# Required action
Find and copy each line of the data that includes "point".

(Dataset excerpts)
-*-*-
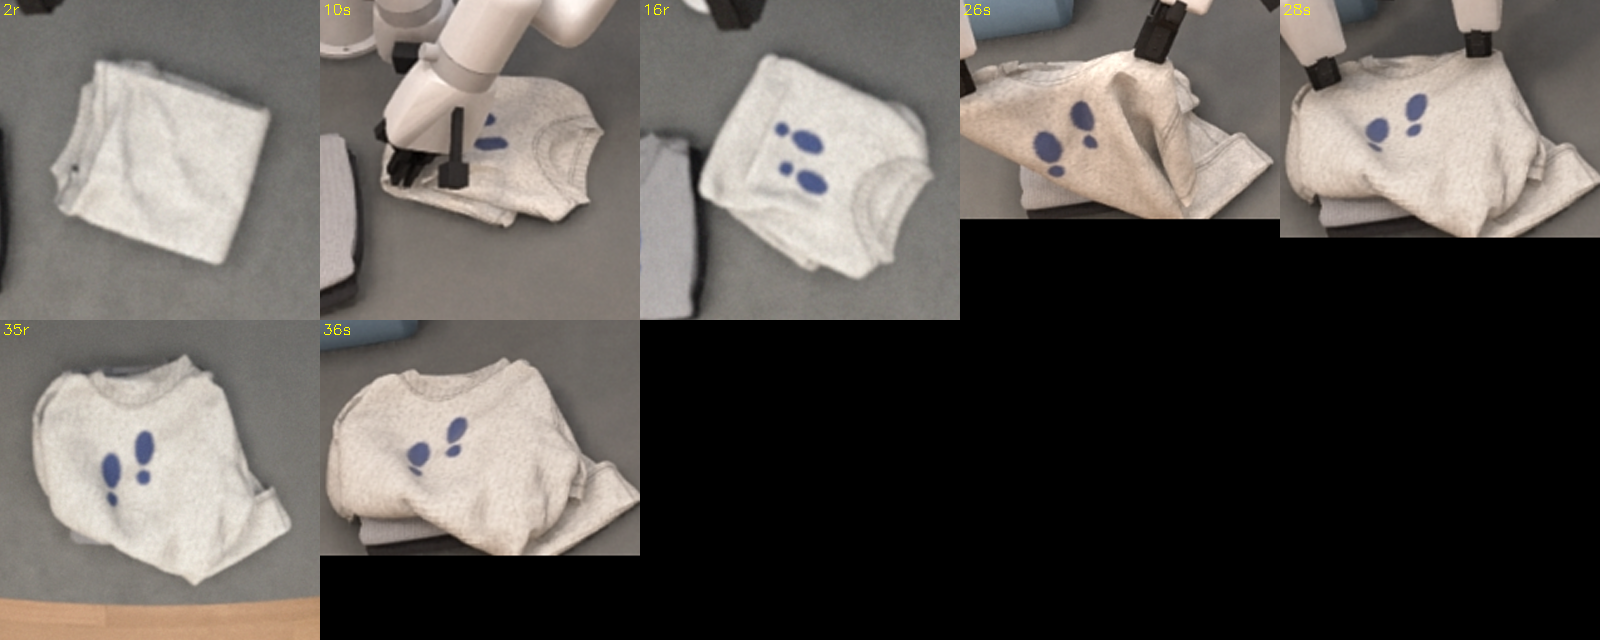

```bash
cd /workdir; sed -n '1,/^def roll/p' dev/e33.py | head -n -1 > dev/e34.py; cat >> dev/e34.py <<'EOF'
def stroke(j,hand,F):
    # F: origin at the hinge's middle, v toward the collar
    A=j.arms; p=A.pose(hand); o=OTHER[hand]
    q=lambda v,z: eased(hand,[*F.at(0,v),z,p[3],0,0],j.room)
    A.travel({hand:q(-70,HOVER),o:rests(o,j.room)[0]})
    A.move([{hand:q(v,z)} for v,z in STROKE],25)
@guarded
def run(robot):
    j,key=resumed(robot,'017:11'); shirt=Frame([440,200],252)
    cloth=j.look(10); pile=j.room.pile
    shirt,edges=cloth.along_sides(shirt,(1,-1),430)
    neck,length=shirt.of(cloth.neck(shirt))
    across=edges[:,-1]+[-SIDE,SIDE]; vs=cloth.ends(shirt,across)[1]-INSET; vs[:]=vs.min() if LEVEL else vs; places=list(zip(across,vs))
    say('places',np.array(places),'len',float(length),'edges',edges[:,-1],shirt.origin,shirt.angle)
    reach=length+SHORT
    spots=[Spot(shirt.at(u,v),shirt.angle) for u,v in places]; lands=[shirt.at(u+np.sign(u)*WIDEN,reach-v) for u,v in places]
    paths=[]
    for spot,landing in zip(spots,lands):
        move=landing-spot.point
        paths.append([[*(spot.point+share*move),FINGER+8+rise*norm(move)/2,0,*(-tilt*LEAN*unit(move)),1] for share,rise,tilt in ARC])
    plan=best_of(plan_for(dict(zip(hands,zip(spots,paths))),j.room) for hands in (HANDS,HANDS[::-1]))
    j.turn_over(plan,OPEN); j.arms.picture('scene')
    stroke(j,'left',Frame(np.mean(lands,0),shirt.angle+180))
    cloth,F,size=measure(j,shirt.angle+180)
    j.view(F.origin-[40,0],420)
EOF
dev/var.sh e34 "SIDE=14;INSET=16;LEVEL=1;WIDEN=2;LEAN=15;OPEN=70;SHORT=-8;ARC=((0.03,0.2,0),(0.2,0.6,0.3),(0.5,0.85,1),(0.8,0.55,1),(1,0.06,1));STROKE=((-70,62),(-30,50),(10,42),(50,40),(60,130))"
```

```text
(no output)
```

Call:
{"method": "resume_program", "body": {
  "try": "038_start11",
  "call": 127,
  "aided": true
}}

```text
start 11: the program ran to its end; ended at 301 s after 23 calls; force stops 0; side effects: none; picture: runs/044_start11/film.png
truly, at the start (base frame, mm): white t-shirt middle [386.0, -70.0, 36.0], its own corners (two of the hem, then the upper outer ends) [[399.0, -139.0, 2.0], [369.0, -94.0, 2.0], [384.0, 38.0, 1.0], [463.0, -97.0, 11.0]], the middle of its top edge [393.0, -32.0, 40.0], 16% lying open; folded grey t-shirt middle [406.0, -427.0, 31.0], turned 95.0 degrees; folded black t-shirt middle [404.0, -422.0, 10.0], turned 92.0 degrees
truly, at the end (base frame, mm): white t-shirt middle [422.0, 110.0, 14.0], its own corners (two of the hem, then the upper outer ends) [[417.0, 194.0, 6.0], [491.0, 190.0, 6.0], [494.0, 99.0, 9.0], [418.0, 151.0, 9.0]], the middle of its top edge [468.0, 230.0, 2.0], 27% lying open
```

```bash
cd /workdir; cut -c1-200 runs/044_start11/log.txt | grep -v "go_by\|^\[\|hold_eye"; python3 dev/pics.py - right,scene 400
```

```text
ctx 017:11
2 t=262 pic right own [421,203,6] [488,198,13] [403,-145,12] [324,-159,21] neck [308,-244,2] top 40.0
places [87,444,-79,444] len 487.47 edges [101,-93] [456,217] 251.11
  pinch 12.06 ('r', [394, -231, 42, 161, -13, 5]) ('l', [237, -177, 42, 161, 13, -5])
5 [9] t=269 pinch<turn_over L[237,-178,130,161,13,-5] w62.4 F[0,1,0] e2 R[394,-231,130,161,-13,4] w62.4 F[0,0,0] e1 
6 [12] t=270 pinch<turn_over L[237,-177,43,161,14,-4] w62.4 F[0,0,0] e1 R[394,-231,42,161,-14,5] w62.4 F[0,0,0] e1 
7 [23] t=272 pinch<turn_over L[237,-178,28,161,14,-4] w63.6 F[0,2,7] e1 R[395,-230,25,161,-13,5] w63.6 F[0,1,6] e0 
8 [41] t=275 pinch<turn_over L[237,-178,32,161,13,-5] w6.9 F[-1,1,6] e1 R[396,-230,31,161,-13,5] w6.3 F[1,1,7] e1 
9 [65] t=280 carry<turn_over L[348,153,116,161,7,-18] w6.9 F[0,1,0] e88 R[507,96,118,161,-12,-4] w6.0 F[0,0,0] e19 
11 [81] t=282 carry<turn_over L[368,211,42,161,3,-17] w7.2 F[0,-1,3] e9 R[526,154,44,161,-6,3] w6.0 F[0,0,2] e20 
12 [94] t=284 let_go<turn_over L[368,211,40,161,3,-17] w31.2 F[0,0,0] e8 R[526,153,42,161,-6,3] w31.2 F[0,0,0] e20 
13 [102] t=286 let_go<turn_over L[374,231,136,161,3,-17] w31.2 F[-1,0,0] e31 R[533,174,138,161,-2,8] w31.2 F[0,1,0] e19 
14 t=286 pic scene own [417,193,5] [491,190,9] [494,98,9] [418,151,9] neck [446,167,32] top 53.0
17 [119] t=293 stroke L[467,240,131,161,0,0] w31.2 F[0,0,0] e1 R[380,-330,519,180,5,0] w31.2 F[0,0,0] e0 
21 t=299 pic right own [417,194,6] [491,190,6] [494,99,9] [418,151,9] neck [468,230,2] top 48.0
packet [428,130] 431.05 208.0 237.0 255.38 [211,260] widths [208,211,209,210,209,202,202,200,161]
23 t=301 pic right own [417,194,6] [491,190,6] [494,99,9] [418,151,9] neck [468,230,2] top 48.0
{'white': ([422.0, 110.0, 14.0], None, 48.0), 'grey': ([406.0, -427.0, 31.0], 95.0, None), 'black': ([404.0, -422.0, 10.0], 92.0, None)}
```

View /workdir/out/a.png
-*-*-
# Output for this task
        move=landing-spot.point
        paths.append([[*(spot.point+share*move),FINGER+8+rise*norm(move)/2,0,*(-tilt*LEAN*unit(move)),1] for share,rise,tilt in ARC])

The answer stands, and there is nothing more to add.